Mais en fait, de quoi on parle ?
Qui s'en prend à une manif lesbienne en pleine journée ? Tabasse des militant.e.s en train de tracter à la sortie du métro ? Attaque une collecte alimentaire pour les migrants et leurs bénéficiaires ? Débarque dans un bistrot avec battes de base ball et gaz lacrymogène par ce qu’il est supposé être fréquenté par des gauchistes ? Incendie des lieux de culte ? Roue de coup au hasard et au faciès des personnes dans la rue après un match de foot ?
Quel est le contexte local ? national ? International ?

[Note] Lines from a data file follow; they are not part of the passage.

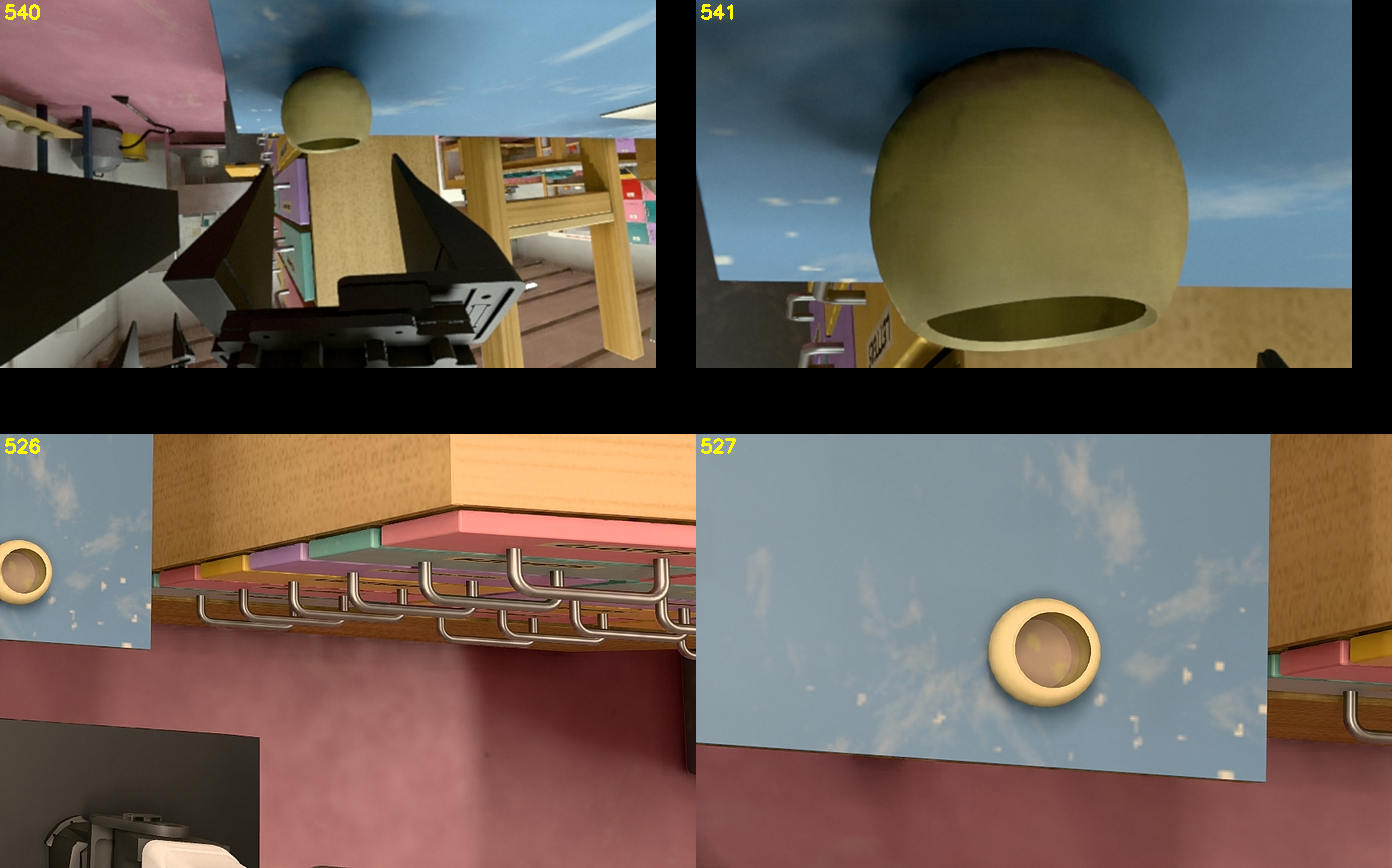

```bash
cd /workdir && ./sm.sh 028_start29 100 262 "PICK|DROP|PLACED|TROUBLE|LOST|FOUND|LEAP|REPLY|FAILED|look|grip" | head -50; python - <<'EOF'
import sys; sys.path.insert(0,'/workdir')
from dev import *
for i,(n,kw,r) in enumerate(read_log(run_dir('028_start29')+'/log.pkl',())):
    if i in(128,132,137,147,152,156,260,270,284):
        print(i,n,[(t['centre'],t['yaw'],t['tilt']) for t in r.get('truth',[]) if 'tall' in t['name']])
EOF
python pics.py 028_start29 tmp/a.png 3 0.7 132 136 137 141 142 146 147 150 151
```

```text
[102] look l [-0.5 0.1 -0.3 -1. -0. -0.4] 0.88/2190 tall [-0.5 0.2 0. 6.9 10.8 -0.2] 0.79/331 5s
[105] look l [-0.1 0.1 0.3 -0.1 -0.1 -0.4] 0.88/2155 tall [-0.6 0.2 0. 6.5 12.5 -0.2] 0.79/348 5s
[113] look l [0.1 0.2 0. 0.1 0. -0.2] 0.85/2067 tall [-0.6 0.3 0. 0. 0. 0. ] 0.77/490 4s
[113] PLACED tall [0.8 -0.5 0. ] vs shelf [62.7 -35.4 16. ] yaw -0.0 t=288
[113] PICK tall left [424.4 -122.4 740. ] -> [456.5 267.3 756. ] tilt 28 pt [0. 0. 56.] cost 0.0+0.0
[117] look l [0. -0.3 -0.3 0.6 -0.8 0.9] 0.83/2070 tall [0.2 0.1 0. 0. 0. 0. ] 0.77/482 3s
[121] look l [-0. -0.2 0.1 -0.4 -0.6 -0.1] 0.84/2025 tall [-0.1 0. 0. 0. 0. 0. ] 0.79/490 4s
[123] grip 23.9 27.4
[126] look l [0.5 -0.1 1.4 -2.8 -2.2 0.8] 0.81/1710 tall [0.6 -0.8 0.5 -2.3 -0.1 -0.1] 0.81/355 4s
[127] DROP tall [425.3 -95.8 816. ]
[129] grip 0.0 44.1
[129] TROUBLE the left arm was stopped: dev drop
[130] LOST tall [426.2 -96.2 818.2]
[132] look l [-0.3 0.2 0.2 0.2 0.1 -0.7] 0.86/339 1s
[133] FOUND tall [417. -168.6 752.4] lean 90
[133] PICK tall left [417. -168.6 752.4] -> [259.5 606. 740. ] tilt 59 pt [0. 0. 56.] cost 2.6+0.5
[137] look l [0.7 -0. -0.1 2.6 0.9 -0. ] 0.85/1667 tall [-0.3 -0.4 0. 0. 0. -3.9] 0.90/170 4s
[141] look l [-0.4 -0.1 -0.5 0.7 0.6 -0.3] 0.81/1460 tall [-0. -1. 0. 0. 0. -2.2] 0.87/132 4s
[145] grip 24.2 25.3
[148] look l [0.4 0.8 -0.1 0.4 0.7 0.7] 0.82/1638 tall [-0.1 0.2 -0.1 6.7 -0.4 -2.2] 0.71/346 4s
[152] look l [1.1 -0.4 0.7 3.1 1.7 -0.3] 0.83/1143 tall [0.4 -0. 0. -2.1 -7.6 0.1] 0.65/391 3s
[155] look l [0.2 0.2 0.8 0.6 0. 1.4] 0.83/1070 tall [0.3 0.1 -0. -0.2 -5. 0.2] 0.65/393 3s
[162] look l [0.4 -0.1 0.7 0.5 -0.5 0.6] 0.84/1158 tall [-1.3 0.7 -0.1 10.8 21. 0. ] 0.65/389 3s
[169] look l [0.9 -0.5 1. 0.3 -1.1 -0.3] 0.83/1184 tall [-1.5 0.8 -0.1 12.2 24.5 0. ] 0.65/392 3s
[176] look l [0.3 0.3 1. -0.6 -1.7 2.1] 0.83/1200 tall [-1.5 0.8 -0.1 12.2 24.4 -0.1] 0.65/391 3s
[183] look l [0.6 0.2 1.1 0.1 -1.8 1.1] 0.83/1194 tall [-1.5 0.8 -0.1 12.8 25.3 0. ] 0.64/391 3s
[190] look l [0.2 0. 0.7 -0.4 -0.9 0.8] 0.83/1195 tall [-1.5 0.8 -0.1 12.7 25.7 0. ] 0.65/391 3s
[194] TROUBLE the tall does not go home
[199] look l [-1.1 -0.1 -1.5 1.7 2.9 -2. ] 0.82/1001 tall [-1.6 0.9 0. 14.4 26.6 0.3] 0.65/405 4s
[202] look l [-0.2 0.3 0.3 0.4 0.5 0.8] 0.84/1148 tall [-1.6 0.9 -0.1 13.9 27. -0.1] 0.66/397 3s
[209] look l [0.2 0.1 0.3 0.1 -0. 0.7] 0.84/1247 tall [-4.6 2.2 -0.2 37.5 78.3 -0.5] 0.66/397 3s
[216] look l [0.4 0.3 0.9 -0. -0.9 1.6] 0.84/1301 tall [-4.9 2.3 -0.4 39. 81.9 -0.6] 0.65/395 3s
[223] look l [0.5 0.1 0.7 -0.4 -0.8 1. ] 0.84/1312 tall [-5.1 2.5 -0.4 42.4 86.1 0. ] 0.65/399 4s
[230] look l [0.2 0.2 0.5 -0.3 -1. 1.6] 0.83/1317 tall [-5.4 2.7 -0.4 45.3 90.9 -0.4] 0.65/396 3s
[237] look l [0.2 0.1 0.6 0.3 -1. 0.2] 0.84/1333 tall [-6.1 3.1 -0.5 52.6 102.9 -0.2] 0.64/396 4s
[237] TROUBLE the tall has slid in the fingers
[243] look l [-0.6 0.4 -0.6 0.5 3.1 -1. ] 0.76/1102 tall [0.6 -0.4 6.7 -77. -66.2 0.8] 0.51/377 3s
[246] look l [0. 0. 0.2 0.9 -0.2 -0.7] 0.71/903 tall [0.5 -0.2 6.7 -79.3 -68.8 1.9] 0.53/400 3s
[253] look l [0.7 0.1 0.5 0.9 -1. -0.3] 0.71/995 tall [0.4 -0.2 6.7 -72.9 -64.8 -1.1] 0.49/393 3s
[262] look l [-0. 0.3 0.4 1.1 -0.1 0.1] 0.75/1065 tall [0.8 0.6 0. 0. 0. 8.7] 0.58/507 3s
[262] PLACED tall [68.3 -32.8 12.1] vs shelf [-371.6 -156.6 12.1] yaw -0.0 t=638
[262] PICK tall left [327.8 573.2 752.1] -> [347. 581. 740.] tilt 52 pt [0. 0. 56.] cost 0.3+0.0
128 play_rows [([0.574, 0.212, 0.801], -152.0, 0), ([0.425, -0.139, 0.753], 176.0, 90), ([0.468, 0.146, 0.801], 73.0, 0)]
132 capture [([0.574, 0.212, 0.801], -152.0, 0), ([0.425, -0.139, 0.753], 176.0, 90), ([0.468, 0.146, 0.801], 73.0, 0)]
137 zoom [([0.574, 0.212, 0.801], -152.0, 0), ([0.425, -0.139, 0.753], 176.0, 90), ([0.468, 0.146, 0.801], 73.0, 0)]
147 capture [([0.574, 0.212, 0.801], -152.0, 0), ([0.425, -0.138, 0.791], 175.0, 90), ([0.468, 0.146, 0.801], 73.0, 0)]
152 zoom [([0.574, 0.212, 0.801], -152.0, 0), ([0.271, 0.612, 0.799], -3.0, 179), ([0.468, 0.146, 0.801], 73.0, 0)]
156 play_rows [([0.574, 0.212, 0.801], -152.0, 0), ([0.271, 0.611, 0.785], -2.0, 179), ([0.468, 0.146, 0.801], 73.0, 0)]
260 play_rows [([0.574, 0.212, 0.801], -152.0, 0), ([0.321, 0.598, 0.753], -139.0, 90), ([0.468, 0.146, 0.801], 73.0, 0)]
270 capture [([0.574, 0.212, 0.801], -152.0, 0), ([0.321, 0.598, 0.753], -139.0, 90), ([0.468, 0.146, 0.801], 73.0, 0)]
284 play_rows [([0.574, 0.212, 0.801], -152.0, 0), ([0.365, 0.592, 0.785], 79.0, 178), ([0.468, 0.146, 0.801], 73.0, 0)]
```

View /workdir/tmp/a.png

Lyon Capitale a toujours été un journal assez modéré, mais tout au moins, était-il, à sa création, porteur, comme on dit, de « quelques valeurs » : alertant, en son temps, sur les collusions entre l’université Lyon 3 et le négationnisme, dénonçant les accords entre Millon et le F.N lors des élections régionales…

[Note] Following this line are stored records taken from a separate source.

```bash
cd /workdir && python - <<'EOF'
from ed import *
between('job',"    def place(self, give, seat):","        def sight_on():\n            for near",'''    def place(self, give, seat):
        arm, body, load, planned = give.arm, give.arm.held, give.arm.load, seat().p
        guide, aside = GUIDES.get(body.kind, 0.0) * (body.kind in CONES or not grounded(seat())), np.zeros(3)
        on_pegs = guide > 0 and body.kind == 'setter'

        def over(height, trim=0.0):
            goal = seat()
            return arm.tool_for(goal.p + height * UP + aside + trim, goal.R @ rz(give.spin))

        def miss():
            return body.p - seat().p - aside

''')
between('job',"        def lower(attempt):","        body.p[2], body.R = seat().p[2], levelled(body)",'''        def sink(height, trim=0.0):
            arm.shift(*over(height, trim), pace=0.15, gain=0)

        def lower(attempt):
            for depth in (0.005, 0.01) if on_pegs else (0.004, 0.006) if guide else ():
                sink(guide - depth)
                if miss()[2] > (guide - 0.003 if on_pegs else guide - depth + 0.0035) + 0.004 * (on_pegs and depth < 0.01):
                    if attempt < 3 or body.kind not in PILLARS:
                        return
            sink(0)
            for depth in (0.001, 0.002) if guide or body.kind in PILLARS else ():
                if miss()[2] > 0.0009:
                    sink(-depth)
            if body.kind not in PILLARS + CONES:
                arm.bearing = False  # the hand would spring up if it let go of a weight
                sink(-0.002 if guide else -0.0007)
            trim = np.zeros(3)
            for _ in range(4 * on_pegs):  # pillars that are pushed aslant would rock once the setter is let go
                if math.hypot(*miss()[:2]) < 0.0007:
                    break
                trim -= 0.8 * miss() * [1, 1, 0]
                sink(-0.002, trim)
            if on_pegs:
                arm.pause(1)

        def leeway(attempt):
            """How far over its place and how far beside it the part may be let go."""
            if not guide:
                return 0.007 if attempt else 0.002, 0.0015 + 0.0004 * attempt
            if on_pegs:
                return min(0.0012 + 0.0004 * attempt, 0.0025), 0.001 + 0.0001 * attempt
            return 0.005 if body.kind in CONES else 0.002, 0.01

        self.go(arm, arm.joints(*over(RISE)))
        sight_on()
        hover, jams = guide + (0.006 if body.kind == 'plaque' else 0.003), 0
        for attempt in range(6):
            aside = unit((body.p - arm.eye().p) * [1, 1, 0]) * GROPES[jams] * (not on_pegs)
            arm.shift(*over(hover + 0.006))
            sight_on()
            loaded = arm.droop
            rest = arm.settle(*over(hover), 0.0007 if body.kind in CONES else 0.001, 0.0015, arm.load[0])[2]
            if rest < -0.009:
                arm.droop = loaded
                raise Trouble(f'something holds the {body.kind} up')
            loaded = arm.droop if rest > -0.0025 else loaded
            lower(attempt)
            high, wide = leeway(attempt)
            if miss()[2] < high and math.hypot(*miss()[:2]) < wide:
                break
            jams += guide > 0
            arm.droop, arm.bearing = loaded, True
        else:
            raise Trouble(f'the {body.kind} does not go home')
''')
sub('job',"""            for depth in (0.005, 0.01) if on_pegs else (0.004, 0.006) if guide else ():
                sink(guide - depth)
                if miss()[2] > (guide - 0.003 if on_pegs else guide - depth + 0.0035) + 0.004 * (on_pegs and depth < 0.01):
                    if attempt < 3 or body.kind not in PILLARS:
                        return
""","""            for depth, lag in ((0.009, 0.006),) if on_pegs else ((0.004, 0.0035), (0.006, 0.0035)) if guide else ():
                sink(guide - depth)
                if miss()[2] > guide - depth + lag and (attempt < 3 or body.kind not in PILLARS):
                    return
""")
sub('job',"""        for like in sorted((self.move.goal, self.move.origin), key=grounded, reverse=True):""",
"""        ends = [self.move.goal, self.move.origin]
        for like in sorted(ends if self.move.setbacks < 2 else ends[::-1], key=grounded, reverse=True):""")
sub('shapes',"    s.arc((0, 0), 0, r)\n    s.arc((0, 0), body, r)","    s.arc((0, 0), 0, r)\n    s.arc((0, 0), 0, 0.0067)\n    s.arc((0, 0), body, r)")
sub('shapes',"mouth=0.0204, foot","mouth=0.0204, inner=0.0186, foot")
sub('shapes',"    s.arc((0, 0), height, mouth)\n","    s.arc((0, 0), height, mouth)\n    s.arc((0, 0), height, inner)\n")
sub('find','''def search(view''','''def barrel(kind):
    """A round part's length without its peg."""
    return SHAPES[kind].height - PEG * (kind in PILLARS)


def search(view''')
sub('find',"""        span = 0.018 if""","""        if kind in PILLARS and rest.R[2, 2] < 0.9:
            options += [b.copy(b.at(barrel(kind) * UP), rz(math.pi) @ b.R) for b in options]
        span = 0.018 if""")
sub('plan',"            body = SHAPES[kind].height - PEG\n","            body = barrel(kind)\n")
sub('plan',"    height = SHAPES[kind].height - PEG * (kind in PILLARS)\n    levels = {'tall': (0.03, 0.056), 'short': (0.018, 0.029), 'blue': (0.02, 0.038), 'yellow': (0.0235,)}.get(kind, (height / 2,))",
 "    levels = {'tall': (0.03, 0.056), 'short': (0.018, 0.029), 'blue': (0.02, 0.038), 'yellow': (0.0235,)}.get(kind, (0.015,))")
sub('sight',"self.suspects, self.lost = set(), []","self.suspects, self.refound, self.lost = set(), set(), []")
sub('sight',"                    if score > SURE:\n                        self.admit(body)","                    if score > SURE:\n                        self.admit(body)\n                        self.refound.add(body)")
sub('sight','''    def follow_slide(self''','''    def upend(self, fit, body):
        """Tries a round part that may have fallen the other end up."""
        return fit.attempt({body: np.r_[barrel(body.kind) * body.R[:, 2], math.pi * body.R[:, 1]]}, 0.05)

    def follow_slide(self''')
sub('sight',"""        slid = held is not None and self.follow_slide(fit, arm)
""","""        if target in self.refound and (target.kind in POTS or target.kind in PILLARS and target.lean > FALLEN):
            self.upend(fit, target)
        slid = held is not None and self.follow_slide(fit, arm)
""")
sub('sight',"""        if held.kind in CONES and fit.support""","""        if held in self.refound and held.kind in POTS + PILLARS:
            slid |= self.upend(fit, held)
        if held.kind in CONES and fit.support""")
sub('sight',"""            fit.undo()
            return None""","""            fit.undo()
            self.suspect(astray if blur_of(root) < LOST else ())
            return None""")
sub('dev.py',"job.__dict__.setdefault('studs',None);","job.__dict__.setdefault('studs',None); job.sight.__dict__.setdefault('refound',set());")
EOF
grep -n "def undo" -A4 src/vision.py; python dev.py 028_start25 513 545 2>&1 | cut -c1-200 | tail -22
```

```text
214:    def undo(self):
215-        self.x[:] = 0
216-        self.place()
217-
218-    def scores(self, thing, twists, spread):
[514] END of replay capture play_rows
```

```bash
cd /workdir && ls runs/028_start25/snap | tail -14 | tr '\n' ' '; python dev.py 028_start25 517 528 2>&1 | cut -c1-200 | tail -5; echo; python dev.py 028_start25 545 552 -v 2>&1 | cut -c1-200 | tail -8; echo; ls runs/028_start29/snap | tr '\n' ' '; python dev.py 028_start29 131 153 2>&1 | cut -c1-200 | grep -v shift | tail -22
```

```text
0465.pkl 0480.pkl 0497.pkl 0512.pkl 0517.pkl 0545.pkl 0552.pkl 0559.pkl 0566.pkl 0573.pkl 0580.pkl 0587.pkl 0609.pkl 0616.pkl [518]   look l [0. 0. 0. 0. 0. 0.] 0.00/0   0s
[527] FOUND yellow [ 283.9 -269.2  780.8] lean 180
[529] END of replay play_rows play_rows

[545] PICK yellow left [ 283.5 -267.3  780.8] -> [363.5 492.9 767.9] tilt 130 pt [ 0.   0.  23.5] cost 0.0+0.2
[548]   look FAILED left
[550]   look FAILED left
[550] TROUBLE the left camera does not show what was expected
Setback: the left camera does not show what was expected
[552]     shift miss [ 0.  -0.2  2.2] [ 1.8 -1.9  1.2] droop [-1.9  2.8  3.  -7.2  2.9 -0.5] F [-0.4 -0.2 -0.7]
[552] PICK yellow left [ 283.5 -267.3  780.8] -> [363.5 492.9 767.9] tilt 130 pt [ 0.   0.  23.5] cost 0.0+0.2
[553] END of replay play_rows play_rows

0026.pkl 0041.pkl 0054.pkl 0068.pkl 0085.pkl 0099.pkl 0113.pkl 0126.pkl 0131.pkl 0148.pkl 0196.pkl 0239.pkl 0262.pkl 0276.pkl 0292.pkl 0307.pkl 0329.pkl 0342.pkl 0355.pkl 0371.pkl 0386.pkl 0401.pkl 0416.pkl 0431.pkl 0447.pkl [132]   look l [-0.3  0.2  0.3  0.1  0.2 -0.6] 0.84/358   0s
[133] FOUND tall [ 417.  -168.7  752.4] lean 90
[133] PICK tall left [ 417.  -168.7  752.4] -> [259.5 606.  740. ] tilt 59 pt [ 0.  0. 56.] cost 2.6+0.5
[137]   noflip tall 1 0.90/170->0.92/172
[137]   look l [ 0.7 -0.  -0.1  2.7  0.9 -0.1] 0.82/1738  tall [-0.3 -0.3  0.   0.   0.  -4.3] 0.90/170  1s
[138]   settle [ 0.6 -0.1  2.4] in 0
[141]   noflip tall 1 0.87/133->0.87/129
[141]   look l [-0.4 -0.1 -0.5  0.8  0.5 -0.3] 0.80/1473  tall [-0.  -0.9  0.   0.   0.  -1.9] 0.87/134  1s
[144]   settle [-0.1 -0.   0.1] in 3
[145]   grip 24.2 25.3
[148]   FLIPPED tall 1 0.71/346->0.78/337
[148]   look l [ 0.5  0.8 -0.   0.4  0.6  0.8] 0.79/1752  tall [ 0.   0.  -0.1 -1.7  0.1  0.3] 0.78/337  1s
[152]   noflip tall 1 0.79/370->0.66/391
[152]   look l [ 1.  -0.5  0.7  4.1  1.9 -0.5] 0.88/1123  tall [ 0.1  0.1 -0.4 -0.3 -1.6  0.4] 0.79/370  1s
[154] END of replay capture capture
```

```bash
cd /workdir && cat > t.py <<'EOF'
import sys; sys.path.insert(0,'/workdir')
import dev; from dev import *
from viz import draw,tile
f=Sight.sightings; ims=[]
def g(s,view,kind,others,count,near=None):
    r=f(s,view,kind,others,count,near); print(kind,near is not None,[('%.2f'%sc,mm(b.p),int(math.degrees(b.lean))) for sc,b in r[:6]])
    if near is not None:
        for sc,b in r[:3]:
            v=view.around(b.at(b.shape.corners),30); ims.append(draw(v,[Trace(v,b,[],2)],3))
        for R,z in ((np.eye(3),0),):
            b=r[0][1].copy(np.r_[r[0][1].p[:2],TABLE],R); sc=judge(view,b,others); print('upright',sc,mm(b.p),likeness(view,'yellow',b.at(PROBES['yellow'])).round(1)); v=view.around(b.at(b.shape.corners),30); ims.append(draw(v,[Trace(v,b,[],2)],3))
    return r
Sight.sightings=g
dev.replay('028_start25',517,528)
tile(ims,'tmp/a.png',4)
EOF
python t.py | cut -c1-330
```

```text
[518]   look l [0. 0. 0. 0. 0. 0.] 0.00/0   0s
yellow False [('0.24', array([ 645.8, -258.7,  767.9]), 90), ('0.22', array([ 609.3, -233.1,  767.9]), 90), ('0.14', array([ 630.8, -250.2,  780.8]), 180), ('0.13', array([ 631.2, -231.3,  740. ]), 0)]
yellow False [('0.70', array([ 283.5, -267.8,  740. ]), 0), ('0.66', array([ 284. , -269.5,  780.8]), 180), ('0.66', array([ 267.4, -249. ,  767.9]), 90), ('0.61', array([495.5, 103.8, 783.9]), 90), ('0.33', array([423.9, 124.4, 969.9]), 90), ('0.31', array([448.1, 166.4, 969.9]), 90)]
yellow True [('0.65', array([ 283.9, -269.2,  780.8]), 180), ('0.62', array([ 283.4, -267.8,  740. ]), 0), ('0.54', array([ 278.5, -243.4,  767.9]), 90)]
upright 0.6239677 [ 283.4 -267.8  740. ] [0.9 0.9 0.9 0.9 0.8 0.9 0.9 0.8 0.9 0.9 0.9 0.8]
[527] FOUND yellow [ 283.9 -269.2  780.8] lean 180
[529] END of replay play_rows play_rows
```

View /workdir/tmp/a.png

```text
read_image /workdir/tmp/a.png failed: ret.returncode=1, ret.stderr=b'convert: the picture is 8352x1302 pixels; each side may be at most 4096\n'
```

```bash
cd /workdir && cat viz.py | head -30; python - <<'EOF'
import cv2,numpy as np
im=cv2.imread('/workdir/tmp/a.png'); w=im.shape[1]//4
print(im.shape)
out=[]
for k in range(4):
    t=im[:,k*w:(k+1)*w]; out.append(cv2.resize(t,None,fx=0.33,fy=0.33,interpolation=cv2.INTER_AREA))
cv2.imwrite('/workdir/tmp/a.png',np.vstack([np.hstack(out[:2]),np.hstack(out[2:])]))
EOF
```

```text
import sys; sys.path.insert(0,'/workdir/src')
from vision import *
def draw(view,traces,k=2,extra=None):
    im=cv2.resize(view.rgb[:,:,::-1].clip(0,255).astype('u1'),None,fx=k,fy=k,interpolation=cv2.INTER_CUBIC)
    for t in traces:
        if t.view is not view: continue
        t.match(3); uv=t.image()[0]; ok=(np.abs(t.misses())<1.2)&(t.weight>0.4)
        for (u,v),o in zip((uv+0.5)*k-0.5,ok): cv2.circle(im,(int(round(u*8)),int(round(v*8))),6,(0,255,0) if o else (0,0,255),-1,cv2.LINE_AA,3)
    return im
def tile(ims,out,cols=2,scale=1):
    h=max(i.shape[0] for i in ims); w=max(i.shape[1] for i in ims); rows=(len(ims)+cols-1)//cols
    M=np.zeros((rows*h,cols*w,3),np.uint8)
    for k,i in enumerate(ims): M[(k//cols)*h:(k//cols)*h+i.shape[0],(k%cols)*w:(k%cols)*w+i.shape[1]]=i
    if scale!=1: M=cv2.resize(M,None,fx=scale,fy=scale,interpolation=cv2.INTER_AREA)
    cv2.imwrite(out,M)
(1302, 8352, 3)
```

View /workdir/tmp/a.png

Mais les temps ont changé.
Désormais un inoffensif groupe comme Indochine refusant de faire la com’ pour une municipalité R.N (ce qui pouvait être considéré comme le minimum politique pour des artistes il y a 20 ans ) se voit accusé par l’organisateur du festival de mêler outrageusement l’art et la politique ; désormais tu peux trouver sur le présentoir du relais presse de la gare en lieu et place de Fluide Glacial (et avec, plus ou moins, la même charte graphique) le magazine « d’humour et de bande dessinée » de Marsault et Papacito ; désormais les discours d’extrême droite sont en open-bar dans la plupart des médias et particulièrement dans ceux possédés par leur militant-miliardaire ; désormais le Président avoue qu’il serait tenté par une dissolution et que si Lepen devenait première ministre ce serait au moins l’occasion de dévoiler son « incompétence » pendant que son ministre Dussopt remercie ce même R.N de l’avoir applaudi à l’assemblée et déclare le trouver "bien plus républicain qu’une grande partie de la gauche".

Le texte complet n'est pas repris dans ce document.